A poll conducted this week by YouGov and Savanta ComRes showed Sunak’s approval ratings among voters were at their lowest since the outbreak began. This initial popularity was in large part due to the program he launched in March paying 80% of the wages of employees on leave, according to Chris Hopkins, director of policy research at Savanta ComRes.
Sunak’s earlier insistence on replacing time off with a less generous plan, focused on supporting “viable” jobs, has drawn the ire of people working in closed industries such as events and theater.
“What gave him such a boost was the fact that he was so generous,” Hopkins said before the program was extended. “Some of that support has naturally waned.”
Sunak has now sought to address this issue by paying workers much longer than the planned month of lockdown is expected to last. His largesse came under further criticism in a week when Lloyds Banking Group Plc and retailers John Lewis Partnership and J Sainsbury Plc became the latest companies to announce job cuts.
Paul Johnson, director of the Institute for Fiscal Studies, criticized the move on Twitter, saying Sunak appeared to have learned nothing since March. He said the Chancellor was not targeting aid and was therefore wasting money.

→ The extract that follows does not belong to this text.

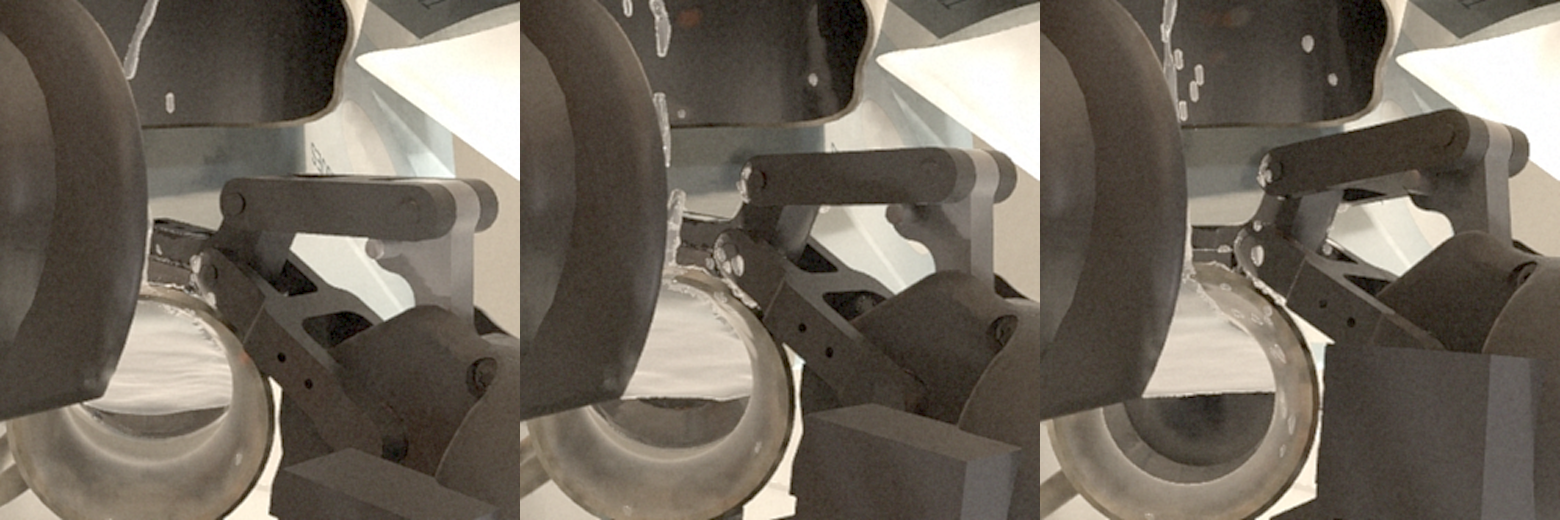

“The government’s initially decisive approach is now likely to appear more reactive than proactive,” said Adam Marshall, managing director of the UK chambers of commerce, which represent 75,000 companies. “Too often, the business community has to speculate on what the latest announcements in a series of financial support announcements will do.”
– With the help of Kitty Donaldson.
(Except for the title, this story was not edited by GalacticGaming staff and is posted from a syndicated feed.)